Though some speculated this bird exhibits a mutation called leucism, several experts stated this variation — which has turned up elsewhere amid the strong influx of evening grosbeaks this year — is a different mutation, xanthochromism. Animals with this trait have unusually high yellow pigmentation, often due to a lack of red pigmentation or its replacement with yellow, according to several online definitions.

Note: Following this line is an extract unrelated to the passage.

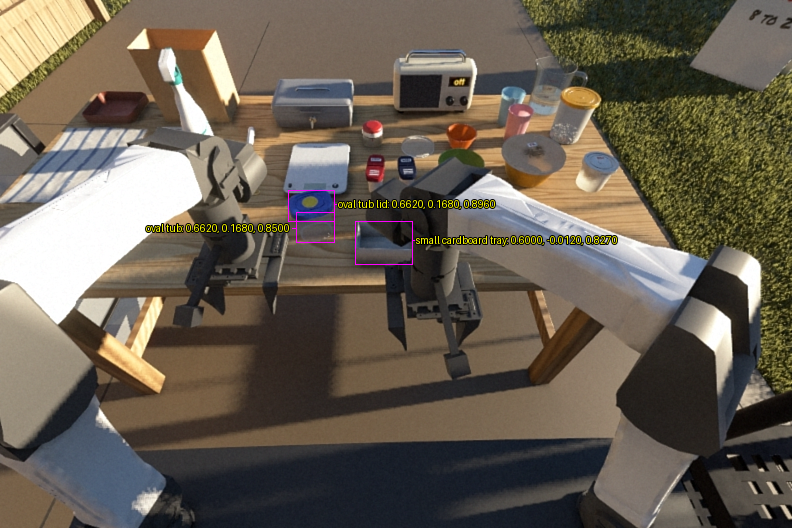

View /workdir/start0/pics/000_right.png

After first being reported at a home in Randville in November, the canary-looking grosbeak next turned up at a feeder in Aurora, Wis., in early December, where it seemed to stay for some time.
Then Jan. 1 and 2, Pam Opolsky was fortunate enough to get several photos of the grosbeak in all its glory while at her “offgrid camp” in Felch Township. It made the trek on snowshoes, pulling a 40-pound bag of seeds on a sled, worth the effort.
On Thursday, Amy Marie Ball Conery posted photos on the Upper Peninsula Birding Facebook page — one well worth joining for those interested in what birds are in the region — of what appears to be the same bird, as it has the same distinctive darker spots on its underside as the one that came to Opolsky’s cabin.
Given the relatively short distance between the locations — and the rarity of this type of mutation — it is likely these reports are all the same bird, said Ryan Brady, Natural Heritage Conservation biologist with the Wisconsin Department of Natural Resources. The additional detail of the spots on the underside should make it easier to identify and track this particular all-yellow grosbeak if it appears elsewhere, he added.